But that's my point. A driver on top of his form, and definitely one of the top in the grid loses his life through tragedy. That driver has legions of fans, and suddenly most speak only about the positive things while ignoring any negative aspects. And then because that driver is gone, it's difficult to challenge anything. I'm going to do a little exercise, and please remember that I have the greatest respect for Jimmy Clark, and the following statements are intended to provoke a reaction, rather than devalue a great driver.

He couldn't win in anything but the best car.
Lotus were cheating.
He was having trouble getting used to the new wide wires coming into vogue, and his best days were behind him.


Now for many who just read the above statements, some think: "how dare he say that, the man is dead", and/or "that's not right, he was the best ever". Once again my apologies for the comments in italics, but the point is that death changes our perception of the individual, and their status when criticized.

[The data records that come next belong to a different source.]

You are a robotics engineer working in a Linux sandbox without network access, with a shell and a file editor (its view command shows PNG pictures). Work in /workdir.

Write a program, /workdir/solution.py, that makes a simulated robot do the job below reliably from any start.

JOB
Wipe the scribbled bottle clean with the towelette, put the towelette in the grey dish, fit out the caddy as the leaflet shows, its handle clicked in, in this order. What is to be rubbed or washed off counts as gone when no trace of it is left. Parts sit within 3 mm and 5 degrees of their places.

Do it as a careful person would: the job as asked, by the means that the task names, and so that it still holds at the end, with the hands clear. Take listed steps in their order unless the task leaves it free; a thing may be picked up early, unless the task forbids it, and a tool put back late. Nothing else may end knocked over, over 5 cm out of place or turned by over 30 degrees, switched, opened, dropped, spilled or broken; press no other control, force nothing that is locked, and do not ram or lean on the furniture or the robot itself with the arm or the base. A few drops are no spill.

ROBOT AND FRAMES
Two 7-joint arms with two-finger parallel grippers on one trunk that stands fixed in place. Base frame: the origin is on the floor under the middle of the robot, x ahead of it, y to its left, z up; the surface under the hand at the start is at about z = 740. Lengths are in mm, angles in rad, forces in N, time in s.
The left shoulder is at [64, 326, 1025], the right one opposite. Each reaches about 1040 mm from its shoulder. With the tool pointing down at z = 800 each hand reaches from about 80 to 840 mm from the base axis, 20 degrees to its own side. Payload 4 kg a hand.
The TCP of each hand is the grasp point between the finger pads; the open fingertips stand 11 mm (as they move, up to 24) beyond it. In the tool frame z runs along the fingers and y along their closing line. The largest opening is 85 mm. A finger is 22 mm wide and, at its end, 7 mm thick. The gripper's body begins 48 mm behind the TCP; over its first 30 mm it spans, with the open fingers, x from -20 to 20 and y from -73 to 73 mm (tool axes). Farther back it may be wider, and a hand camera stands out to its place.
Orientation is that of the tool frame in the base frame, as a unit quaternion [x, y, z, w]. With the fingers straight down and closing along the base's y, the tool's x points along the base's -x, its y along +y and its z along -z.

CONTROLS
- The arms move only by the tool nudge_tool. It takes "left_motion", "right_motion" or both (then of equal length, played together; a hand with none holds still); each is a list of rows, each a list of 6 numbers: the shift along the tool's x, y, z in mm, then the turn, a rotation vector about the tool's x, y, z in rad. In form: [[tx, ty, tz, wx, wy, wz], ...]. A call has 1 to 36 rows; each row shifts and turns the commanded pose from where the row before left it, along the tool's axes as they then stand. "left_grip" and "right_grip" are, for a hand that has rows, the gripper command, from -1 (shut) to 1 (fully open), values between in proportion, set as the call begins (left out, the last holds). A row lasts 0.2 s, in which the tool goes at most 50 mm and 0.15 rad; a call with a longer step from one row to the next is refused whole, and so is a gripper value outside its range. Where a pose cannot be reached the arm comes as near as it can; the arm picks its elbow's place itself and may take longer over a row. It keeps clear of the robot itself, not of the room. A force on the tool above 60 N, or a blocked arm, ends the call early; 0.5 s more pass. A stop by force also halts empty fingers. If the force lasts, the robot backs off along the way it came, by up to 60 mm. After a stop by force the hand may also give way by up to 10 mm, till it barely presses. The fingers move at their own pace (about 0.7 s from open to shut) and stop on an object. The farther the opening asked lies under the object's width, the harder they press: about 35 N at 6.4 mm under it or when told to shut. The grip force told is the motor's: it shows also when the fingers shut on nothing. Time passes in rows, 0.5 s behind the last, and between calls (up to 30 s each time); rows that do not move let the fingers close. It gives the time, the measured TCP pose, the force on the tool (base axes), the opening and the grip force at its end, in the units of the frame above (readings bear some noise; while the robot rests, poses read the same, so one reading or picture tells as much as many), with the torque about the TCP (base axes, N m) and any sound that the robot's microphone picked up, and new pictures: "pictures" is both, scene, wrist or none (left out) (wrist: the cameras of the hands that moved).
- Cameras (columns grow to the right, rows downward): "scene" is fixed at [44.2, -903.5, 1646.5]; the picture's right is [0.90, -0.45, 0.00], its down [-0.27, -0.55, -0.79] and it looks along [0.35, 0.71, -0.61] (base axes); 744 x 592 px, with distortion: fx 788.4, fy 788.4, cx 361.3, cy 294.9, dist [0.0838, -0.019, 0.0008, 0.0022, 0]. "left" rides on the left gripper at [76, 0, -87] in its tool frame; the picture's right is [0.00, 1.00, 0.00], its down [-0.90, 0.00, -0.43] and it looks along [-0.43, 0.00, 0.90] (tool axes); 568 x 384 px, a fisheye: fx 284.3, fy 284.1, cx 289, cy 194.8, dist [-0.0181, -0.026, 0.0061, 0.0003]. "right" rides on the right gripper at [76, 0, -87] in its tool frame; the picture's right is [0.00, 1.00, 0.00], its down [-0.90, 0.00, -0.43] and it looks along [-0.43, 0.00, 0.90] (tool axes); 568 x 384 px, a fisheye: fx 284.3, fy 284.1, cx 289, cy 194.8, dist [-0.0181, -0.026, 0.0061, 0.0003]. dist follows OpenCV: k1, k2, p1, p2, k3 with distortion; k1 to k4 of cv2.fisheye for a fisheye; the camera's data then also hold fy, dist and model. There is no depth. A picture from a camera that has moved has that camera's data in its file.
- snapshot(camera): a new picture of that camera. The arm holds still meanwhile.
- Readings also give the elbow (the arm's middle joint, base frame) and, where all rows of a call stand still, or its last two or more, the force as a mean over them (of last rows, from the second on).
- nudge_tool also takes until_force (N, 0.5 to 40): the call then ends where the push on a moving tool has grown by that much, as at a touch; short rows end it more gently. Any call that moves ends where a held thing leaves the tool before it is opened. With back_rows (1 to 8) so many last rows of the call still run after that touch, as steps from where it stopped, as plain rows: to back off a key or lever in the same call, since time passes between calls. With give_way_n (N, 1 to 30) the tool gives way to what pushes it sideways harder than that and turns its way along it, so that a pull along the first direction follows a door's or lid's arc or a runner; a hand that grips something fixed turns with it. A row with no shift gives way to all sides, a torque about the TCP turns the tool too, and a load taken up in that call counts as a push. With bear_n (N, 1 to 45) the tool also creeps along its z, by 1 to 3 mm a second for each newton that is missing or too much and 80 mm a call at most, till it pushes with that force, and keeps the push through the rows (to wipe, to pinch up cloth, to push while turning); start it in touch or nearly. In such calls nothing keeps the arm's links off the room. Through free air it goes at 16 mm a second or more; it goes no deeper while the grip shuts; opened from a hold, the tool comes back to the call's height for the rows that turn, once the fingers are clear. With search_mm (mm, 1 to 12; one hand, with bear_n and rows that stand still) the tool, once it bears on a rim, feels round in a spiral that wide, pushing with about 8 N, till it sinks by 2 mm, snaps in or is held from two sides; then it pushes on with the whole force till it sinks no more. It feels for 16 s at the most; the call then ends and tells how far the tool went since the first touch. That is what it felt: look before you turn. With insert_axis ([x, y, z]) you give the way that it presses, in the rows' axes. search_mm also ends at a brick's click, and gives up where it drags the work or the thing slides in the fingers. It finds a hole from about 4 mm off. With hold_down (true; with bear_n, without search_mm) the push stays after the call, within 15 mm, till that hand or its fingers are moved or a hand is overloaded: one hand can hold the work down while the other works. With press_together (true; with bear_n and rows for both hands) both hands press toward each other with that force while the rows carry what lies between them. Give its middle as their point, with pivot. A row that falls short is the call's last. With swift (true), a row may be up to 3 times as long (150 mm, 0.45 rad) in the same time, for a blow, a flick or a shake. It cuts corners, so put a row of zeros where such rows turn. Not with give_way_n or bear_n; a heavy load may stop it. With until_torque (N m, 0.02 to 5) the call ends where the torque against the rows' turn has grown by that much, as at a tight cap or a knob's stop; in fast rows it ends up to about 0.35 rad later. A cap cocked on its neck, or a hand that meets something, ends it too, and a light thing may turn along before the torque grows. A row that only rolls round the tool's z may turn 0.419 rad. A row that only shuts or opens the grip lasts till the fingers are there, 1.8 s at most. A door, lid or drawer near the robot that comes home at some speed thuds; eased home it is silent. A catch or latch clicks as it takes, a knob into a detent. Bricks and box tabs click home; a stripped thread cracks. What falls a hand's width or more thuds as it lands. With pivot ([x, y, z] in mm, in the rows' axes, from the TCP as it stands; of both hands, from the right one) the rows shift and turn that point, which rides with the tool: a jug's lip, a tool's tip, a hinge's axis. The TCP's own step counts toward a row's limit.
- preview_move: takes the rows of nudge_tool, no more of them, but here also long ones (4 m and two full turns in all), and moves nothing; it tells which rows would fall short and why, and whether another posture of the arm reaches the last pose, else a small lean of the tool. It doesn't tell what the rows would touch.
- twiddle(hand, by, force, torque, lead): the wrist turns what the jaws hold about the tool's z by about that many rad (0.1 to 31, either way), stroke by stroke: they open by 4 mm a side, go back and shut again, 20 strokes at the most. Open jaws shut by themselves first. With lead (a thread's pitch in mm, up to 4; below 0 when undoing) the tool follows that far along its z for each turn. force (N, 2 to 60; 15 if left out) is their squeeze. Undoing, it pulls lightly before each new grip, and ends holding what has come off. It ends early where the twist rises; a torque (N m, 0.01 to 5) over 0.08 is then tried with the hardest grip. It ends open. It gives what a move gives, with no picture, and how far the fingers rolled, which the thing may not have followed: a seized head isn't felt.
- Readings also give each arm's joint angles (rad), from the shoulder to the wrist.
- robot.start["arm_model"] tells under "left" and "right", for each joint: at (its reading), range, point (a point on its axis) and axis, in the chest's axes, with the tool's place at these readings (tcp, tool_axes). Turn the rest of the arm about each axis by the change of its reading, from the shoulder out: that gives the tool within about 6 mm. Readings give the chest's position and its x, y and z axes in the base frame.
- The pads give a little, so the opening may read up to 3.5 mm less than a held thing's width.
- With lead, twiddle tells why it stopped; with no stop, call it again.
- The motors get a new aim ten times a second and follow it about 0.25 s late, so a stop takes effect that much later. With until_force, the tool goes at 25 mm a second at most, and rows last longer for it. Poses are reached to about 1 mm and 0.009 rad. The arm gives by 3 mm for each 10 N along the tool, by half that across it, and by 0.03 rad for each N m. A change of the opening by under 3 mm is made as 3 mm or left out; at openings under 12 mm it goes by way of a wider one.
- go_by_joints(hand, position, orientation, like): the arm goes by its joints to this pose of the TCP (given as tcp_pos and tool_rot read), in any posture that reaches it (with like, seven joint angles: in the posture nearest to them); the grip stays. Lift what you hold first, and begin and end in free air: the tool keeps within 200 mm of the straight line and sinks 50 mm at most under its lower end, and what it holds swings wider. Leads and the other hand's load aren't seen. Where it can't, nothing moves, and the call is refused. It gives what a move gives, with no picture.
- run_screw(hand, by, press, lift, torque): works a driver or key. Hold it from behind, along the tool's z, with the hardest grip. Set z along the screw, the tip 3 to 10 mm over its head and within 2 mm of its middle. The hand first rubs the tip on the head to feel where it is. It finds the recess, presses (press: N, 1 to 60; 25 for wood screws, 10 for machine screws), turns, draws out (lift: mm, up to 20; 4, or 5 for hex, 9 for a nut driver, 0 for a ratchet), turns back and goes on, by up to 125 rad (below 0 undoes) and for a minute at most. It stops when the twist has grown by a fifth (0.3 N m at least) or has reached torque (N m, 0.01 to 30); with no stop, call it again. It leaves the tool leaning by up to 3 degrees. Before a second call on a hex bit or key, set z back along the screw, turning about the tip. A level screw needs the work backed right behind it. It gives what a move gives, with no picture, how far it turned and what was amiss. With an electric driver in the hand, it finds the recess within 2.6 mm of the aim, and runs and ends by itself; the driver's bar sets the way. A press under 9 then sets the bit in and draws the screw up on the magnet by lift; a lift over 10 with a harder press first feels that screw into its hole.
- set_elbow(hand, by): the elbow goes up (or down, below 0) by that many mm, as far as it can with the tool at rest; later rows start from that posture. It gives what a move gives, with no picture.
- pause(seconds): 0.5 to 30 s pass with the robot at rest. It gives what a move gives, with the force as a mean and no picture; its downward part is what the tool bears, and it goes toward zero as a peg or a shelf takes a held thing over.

Gilles was a darn good driver, incredibly quick and brave. I adored the guy, and on his demise even I glossed over his faults and spent most of my memories dwelling on his wonderful positive aspects. I pride myself on attempting to be impartial and seeing any driver in anything but a balanced and fair light. But I also recognize that as a devout Gilles fan, my emotions and perception are warped strongly towards the positive and it's difficult to deal with any negative comments on the man.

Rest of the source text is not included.